Winnie the Pooh might have been on to something. There is something undeniably enchanting about honey; the product of flower nectar transformed by bees. Honey is a thick, sticky and sweet-tasting liquid which is rich in minerals such as iron, calcium and magnesium. While honey is known as a natural way to sweeten foods, it may have benefits for your body.
Sure enough, modern science has shown honey’s effectiveness in treatment of ulcers, bedsores, burns, skin sores and inflammation. Honey has even been known to heal wounds that do not respond to antibiotics, although care must be taken to be sure the honey itself is free of contaminants.
Honey has long been used for both nutrition and medicinal healing. For centuries, honey was used to pay homage to the gods and help embalm the dead, as well as for medical and cosmetic purposes. Today, it is a popular, versatile sweetener that can be used instead of white cane sugar in baking, sauces and hot drinks.
It works well in moist, dense, full-flavoured bakes. It is sweeter than sugar, so you will need to use less, and because honey is liquid, you will need less fluid in the recipe. It caramelises quicker than normal sugar and gives a darker finish to your bake. It is most often sold pasteurised, although you can find raw honey. As a rule, the darker the colour, the stronger the flavour.
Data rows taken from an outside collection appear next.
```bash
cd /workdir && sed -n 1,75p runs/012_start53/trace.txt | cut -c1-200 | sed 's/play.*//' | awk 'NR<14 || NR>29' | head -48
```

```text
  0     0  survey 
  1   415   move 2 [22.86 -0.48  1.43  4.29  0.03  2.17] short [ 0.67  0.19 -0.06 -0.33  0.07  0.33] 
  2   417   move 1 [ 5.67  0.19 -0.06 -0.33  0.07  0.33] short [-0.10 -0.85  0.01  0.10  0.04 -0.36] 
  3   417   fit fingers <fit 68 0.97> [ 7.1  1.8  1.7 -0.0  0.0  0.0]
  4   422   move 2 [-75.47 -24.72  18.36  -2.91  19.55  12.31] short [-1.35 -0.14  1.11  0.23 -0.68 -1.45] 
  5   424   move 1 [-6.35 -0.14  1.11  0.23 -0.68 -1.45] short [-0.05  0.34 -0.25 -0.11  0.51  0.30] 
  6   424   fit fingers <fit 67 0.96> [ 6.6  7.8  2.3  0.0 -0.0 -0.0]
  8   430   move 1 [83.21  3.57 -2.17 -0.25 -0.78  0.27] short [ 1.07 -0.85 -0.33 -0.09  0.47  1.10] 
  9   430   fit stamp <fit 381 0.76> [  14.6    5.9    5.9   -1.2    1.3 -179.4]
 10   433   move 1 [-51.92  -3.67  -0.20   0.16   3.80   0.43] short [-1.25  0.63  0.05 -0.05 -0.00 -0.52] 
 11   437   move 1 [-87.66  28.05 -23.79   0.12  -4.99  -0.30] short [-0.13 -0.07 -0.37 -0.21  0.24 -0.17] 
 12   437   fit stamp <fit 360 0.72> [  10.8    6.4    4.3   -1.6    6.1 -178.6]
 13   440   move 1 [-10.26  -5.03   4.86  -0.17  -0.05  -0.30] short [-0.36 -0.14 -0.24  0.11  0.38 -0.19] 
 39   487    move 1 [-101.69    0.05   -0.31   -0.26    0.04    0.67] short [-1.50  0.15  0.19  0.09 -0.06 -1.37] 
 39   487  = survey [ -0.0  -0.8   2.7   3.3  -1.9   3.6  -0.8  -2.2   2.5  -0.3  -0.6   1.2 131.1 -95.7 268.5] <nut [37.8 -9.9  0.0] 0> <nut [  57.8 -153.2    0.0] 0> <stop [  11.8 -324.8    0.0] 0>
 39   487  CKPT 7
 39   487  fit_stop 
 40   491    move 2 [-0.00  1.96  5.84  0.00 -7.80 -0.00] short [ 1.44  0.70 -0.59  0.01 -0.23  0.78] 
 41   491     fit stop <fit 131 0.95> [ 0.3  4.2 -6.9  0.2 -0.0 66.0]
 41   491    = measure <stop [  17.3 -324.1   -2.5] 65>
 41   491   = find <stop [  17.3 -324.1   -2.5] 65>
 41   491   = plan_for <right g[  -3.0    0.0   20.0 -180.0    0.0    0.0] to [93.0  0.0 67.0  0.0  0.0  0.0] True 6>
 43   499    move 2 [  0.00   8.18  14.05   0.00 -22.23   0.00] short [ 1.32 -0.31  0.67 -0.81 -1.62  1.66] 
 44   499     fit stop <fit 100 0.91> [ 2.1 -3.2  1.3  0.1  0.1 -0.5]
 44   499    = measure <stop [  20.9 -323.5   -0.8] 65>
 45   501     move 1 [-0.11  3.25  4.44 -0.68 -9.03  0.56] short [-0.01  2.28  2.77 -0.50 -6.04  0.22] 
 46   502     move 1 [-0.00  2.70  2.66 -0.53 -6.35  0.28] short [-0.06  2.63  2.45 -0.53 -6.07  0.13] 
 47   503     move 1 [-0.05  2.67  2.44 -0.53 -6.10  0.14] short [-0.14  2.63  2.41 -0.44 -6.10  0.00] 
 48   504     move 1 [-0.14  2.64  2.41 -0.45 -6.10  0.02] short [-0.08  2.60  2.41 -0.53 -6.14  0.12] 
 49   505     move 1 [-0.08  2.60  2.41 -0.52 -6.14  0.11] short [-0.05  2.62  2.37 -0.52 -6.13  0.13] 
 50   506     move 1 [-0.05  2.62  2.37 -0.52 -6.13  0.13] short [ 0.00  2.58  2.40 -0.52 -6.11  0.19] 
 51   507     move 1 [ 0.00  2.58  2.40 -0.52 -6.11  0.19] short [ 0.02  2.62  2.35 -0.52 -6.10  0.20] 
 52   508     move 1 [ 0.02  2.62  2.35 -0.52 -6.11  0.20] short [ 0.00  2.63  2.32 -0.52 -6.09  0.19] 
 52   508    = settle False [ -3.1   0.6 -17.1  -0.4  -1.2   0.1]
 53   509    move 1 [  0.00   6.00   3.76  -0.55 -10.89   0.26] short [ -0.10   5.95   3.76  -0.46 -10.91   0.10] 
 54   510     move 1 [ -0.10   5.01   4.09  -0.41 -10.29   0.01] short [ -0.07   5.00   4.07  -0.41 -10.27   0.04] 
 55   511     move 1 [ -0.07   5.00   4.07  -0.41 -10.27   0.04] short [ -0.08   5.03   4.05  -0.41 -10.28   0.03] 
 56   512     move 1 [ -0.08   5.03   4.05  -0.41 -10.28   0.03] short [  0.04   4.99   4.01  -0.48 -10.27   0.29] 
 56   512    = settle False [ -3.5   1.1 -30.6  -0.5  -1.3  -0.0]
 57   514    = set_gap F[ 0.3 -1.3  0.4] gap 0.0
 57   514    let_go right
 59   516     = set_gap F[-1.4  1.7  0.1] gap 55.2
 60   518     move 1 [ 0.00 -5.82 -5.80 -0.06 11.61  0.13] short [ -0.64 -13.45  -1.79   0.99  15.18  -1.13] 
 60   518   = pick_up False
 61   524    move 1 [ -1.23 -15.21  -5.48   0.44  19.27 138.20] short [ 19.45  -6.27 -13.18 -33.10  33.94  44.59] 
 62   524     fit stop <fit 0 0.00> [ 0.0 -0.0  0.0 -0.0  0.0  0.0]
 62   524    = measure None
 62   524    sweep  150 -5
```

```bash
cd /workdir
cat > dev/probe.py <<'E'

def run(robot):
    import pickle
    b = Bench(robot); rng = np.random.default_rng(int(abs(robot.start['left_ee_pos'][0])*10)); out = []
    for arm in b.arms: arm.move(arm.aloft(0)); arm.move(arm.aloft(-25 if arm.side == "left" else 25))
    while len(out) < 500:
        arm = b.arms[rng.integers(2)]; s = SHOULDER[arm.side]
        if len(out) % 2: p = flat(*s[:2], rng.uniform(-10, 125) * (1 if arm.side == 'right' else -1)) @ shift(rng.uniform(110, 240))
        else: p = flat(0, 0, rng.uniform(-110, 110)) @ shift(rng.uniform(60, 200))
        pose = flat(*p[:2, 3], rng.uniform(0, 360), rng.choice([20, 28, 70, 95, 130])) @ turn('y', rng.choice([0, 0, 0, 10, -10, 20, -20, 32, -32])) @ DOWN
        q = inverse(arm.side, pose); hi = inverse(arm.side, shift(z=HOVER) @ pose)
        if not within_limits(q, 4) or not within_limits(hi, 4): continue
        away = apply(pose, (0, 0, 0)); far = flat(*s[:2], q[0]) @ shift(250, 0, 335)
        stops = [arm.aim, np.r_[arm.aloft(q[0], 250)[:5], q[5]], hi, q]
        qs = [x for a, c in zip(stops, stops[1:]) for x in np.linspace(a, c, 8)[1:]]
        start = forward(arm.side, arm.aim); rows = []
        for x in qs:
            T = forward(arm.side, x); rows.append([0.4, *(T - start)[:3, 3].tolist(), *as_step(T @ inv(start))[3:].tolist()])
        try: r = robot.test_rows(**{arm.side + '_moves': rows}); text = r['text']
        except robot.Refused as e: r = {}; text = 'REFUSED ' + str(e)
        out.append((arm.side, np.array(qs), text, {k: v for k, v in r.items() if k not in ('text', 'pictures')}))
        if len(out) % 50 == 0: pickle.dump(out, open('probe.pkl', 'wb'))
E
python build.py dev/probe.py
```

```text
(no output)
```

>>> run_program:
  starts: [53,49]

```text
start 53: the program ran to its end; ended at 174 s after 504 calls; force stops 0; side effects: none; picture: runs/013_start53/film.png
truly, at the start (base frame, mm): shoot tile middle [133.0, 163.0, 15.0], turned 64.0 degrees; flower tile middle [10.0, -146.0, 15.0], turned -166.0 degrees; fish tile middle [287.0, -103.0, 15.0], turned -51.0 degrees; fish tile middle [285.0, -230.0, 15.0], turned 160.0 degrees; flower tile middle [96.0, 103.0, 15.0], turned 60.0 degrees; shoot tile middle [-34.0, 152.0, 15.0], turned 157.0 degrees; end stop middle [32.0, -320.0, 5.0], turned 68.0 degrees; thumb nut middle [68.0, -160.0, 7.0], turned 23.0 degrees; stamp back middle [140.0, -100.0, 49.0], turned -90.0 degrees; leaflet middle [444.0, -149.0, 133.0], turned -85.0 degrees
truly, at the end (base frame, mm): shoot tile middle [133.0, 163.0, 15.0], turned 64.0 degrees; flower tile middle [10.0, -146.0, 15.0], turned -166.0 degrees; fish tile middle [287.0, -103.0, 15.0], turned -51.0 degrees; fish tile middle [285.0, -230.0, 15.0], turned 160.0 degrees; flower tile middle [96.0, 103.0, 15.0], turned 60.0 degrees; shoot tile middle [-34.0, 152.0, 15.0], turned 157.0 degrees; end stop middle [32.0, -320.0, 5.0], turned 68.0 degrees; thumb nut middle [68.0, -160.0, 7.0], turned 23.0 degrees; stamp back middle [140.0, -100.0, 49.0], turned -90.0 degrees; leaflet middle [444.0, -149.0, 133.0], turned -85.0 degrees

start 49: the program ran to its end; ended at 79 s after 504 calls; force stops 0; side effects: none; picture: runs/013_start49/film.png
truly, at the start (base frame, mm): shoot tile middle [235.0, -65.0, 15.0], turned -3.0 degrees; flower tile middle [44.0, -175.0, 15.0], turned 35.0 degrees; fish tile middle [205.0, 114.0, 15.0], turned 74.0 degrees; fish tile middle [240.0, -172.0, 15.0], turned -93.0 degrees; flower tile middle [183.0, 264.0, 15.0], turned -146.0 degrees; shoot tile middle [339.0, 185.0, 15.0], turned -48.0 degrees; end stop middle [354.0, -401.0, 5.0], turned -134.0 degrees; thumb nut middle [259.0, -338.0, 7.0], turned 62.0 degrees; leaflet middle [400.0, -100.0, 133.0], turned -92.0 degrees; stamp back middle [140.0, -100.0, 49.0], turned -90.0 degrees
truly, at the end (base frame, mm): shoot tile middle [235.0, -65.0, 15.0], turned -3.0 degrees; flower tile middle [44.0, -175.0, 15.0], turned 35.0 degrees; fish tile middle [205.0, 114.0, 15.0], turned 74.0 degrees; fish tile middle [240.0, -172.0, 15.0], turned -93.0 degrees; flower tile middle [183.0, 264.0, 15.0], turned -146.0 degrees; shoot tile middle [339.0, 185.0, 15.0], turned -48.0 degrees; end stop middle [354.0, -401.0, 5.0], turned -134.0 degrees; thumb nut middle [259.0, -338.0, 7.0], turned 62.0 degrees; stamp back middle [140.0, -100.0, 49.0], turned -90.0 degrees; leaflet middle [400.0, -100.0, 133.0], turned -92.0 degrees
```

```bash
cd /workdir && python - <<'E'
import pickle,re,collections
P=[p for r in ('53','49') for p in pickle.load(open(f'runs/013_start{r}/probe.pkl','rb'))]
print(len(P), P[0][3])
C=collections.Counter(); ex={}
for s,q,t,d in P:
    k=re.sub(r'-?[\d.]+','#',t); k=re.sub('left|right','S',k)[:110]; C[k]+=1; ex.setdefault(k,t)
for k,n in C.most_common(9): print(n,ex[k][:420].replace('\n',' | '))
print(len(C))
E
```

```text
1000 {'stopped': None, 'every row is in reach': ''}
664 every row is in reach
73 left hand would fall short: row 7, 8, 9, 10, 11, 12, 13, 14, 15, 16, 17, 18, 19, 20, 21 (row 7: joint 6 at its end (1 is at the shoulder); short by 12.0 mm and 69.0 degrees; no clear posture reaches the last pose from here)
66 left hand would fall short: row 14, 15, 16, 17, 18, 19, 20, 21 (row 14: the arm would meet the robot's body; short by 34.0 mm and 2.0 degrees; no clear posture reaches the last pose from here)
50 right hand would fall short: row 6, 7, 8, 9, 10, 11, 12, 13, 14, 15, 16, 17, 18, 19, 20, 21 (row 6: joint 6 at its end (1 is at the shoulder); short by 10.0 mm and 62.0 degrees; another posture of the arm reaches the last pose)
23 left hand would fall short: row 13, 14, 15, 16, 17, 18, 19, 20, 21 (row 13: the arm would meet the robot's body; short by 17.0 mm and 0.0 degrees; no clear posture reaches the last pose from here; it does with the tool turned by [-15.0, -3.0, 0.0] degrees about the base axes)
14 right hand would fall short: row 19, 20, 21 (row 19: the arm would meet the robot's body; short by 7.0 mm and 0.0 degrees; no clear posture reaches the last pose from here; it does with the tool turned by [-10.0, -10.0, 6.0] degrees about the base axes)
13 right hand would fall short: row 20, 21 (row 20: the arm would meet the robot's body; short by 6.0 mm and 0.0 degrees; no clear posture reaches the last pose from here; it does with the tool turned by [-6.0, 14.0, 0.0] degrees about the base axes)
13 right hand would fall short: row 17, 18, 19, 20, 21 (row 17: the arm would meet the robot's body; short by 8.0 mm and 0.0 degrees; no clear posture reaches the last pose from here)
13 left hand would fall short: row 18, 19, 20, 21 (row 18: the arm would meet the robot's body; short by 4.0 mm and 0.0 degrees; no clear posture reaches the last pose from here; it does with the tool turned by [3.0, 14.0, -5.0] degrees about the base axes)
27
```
The health benefits of honey depend on its processing as well as the quality of the flowers the bees collect pollen from. Raw honey is honey that has not been heated, pasteurised, clarified or filtered in any way, and this form typically retains more of the health-promoting nutrients that can be lost to the standard processing methods.
Honey, particularly darker varieties, is a rich source of chemical compounds such as flavonoids. Flavonoids have been reported to have antibacterial, antiviral, anti-inflammatory and anti-allergenic properties. Due to the flavonoid content, some view honey as a healthier alternative to sugar and a source of antioxidants.
Honey has a lower GI value than sugar, meaning that it does not raise blood sugar levels as quickly.
For diabetics, or those trying to manage their blood sugar levels, there is no real advantage to substituting sugar for honey as both will ultimately affect blood sugar levels. It is also worth remembering that like other syrups, honey is classified as free sugars; the type we are advised to cut back on. If you do prefer honey, try to choose a raw variety, which contains more vitamins, enzymes, antioxidants and nutrients than white sugar, and use it in moderation.
Ever noticed how a sugar high leads to a rapid energy crash and burn more often than not? It is time to ditch the energy drinks and forget your coffee fix. Use honey instead of sugars and sweeteners in your tea, baked goodies or spread to it on a hot toast. Its natural sugars even prevent fatigue during exercise, so it is also good for improving athletic performance. The glucose in honey is absorbed by the body quickly, giving an immediate energy boost, while the fructose provides sustained energy since it is absorbed more slowly. Honey has also been found to keep levels of blood sugar fairly constant in comparison to other types of sugar.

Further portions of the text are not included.